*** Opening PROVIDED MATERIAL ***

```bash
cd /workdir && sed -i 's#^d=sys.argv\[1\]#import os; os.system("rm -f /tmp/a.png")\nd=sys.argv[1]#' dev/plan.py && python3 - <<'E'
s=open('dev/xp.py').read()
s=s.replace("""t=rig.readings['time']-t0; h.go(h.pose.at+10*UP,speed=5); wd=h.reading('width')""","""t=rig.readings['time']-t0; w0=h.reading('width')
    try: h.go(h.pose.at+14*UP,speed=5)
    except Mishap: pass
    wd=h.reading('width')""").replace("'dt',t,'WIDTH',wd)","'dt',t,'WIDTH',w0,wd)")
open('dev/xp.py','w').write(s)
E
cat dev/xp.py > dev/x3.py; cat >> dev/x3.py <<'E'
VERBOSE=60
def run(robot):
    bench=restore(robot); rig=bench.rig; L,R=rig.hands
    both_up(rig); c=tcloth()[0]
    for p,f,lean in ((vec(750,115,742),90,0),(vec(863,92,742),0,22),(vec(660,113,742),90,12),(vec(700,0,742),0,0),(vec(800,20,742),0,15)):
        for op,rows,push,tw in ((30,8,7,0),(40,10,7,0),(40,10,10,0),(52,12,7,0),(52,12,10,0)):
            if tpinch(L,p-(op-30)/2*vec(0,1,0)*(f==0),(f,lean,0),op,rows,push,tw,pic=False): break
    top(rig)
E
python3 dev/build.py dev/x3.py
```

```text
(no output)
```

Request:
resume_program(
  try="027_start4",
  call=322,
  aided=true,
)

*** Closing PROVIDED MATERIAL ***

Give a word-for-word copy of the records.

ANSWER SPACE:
```bash
cd /workdir && sed -i 's#^d=sys.argv\[1\]#import os; os.system("rm -f /tmp/a.png")\nd=sys.argv[1]#' dev/plan.py && python3 - <<'E'
s=open('dev/xp.py').read()
s=s.replace("""t=rig.readings['time']-t0; h.go(h.pose.at+10*UP,speed=5); wd=h.reading('width')""","""t=rig.readings['time']-t0; w0=h.reading('width')
    try: h.go(h.pose.at+14*UP,speed=5)
    except Mishap: pass
    wd=h.reading('width')""").replace("'dt',t,'WIDTH',wd)","'dt',t,'WIDTH',w0,wd)")
open('dev/xp.py','w').write(s)
E
cat dev/xp.py > dev/x3.py; cat >> dev/x3.py <<'E'
VERBOSE=60
def run(robot):
    bench=restore(robot); rig=bench.rig; L,R=rig.hands
    both_up(rig); c=tcloth()[0]
    for p,f,lean in ((vec(750,115,742),90,0),(vec(863,92,742),0,22),(vec(660,113,742),90,12),(vec(700,0,742),0,0),(vec(800,20,742),0,15)):
        for op,rows,push,tw in ((30,8,7,0),(40,10,7,0),(40,10,10,0),(52,12,7,0),(52,12,10,0)):
            if tpinch(L,p-(op-30)/2*vec(0,1,0)*(f==0),(f,lean,0),op,rows,push,tw,pic=False): break
    top(rig)
E
python3 dev/build.py dev/x3.py
```

```text
(no output)
```

Request:
resume_program(
  try="027_start4",
  call=322,
  aided=true,
)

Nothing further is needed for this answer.